Mangelnde Impulskontrolle

Innerhalb des ersten Monats nach der Geburt wurden die Gehirne der Kinder während des natürlichen Schlafes mittels Magnetresonanztomographie untersucht. Im Alter von 24 Monaten folgte anhand spielerischer Übungen die Ermittlung der Impulskontrolle der Kinder. "Wir haben festgestellt, dass bei erhöhten Interleukin-6-Konzentrationen nicht nur neonatale Veränderungen der Amygdala auftraten.

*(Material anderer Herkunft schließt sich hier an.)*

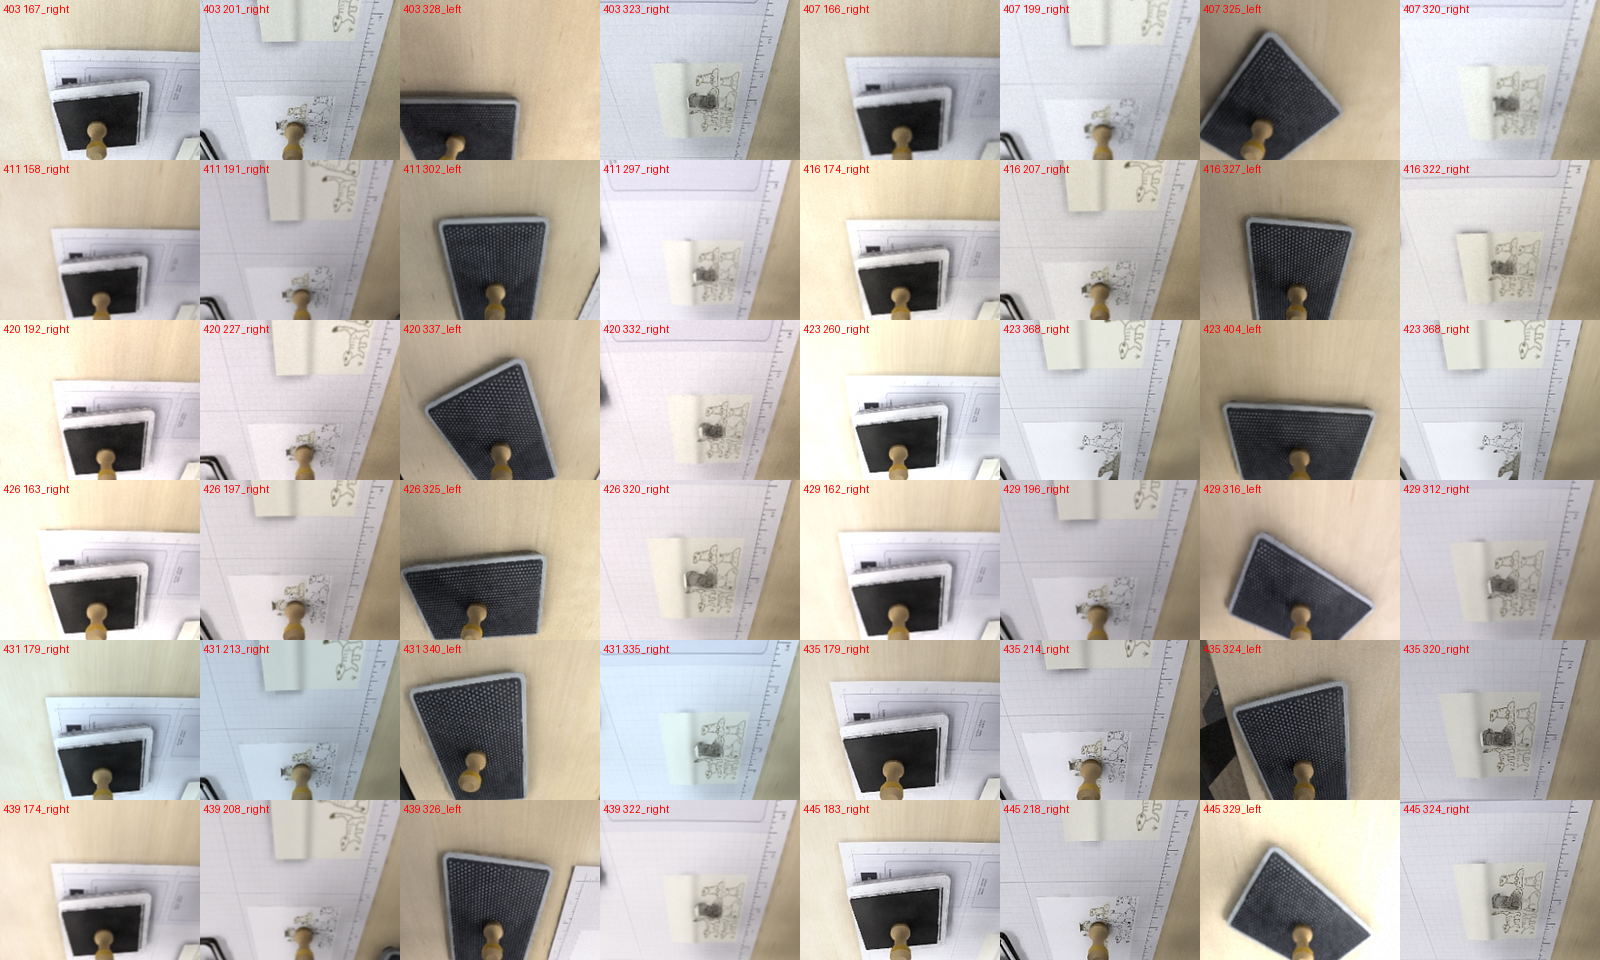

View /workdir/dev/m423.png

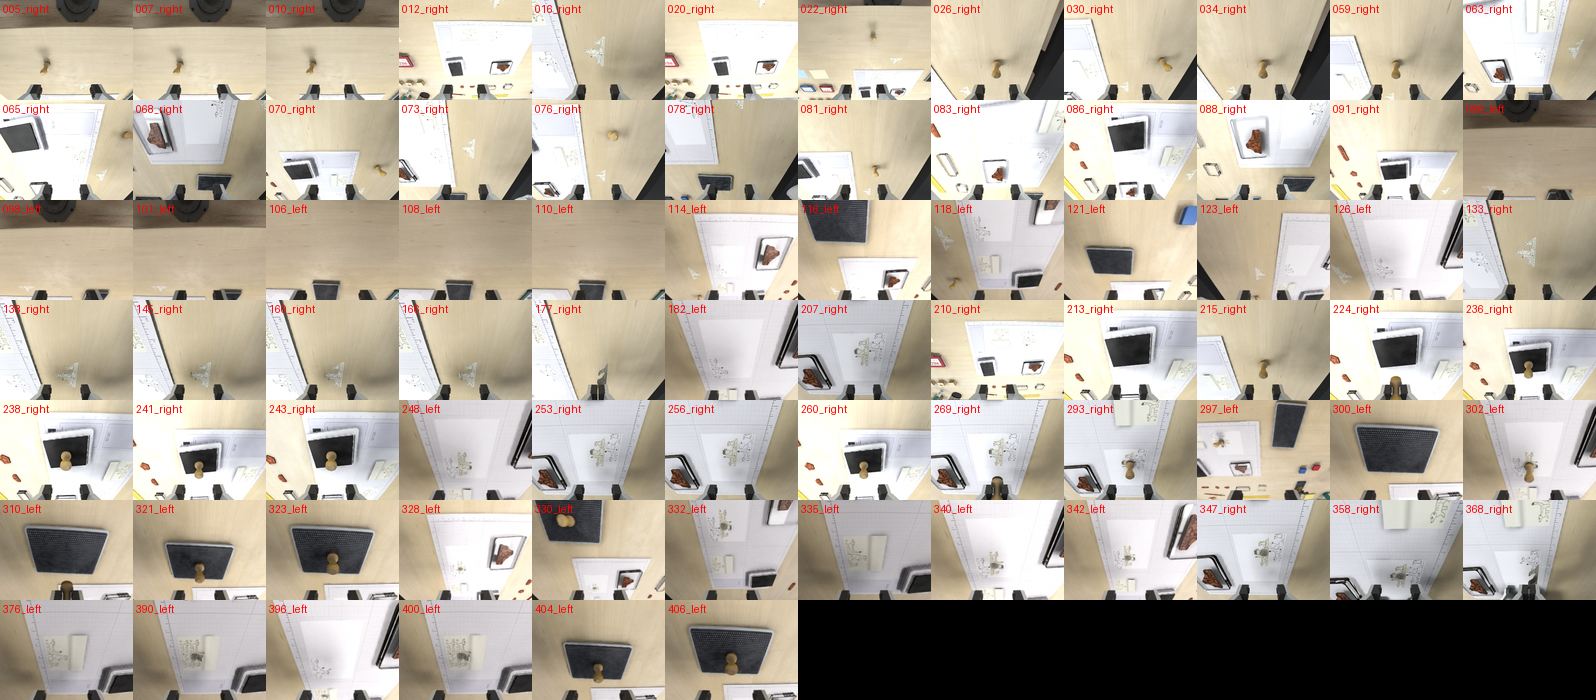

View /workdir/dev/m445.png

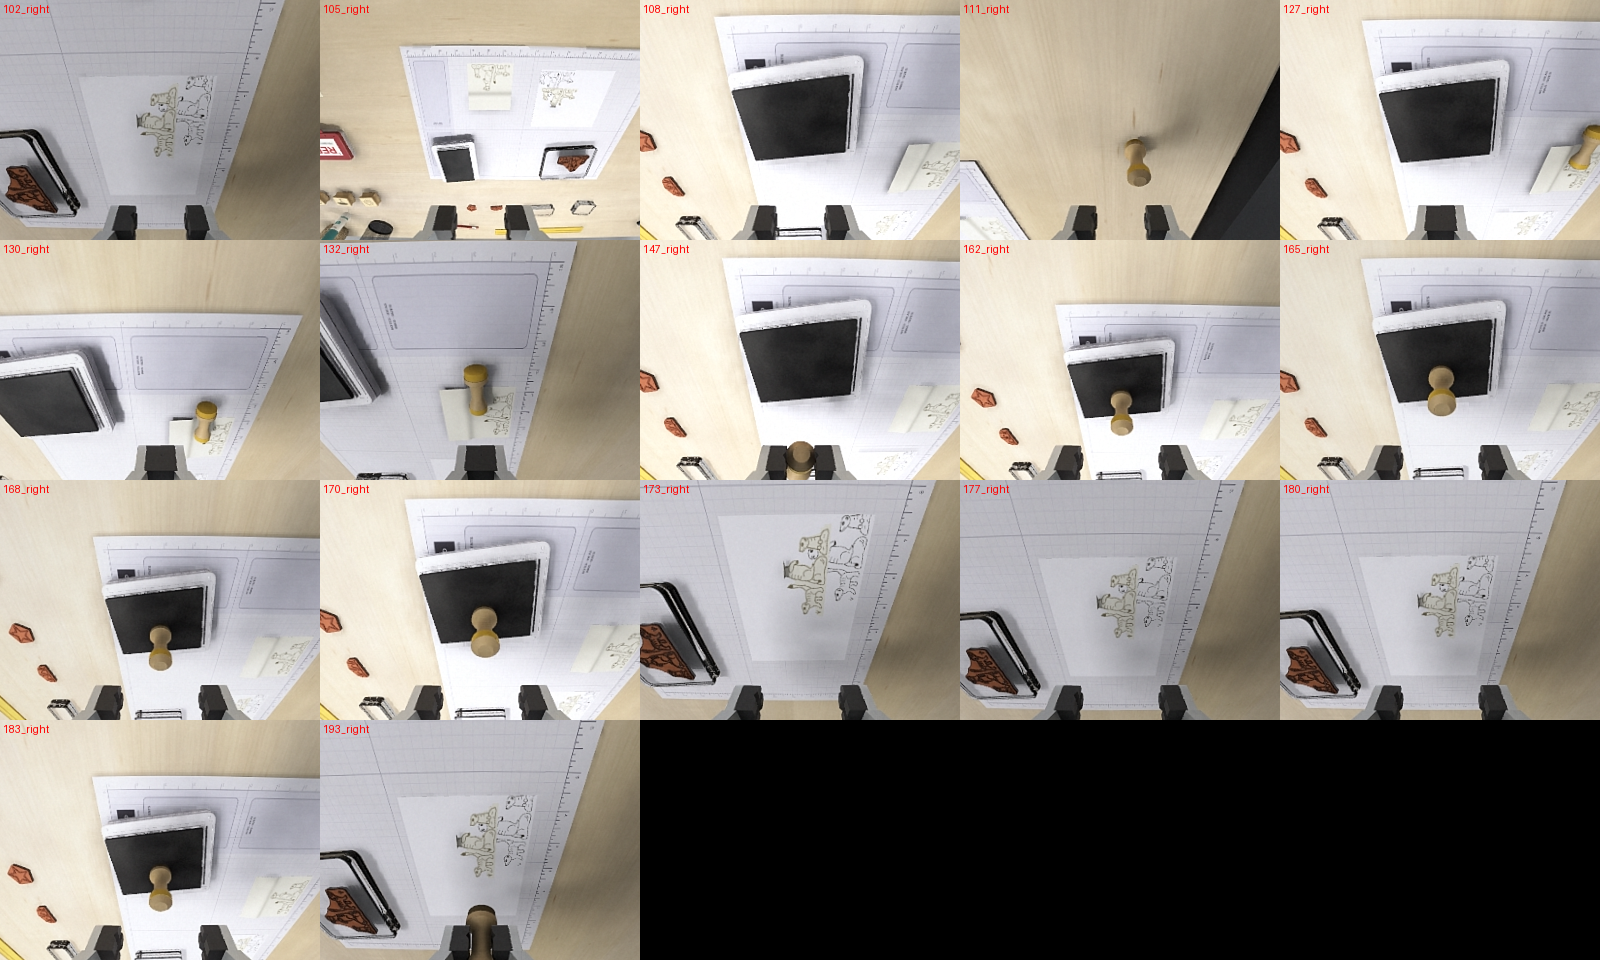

Im weiteren Verlauf hat sich gezeigt, dass diese Veränderungen mit einer geringeren Fähigkeit zur Impulskontrolle der jeweiligen Kinder im Alter von zwei Jahren verbunden waren", erklärt Studienleiterin Claudia Buß.

"Wir schließen daraus auf einen Zusammenhang zwischen erhöhten mütterlichen Entzündungswerten und einem erhöhten Risiko für psychiatrische Erkrankungen, die von einer mangelnden Impulskontrolle begleitet werden", ergänzt die Medizinerin.

Aus dem Tiermodell ist bereits bekannt, dass Infektionen und Entzündungen bei trächtigen Tieren zu Veränderungen der Gehirnentwicklung ihrer Nachkommen sowie zu Verhaltensänderungen führen. Auch epidemiologische Studien untermauern die aktuellen Studienergebnisse, wie die Wissenschafter betonen. (red, 3.8.2017)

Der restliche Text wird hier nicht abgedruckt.